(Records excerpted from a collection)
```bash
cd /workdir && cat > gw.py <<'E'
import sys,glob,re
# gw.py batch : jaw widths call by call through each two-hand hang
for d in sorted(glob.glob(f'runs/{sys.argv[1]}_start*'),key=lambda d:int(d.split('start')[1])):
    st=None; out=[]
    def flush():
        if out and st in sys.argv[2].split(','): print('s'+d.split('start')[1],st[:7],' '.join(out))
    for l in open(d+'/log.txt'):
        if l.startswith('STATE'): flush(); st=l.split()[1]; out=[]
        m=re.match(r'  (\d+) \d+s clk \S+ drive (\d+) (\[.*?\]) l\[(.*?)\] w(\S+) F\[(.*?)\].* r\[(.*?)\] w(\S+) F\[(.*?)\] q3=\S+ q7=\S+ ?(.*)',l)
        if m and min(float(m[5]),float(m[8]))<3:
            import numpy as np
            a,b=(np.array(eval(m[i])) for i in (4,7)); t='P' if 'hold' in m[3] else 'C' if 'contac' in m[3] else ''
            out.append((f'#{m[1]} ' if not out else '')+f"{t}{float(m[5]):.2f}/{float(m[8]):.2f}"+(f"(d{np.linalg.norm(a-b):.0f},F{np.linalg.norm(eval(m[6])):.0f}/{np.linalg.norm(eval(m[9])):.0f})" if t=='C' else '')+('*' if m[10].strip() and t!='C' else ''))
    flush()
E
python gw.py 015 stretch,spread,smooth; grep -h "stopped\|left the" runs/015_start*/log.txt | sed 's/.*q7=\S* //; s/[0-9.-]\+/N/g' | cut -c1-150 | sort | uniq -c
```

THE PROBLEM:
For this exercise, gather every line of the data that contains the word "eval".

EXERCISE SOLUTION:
            a,b=(np.array(eval(m[i])) for i in (4,7)); t='P' if 'hold' in m[3] else 'C' if 'contac' in m[3] else ''
            out.append((f'#{m[1]} ' if not out else '')+f"{t}{float(m[5]):.2f}/{float(m[8]):.2f}"+(f"(d{np.linalg.norm(a-b):.0f},F{np.linalg.norm(eval(m[6])):.0f}/{np.linalg.norm(eval(m[9])):.0f})" if t=='C' else '')+('*' if m[10].strip() and t!='C' else ''))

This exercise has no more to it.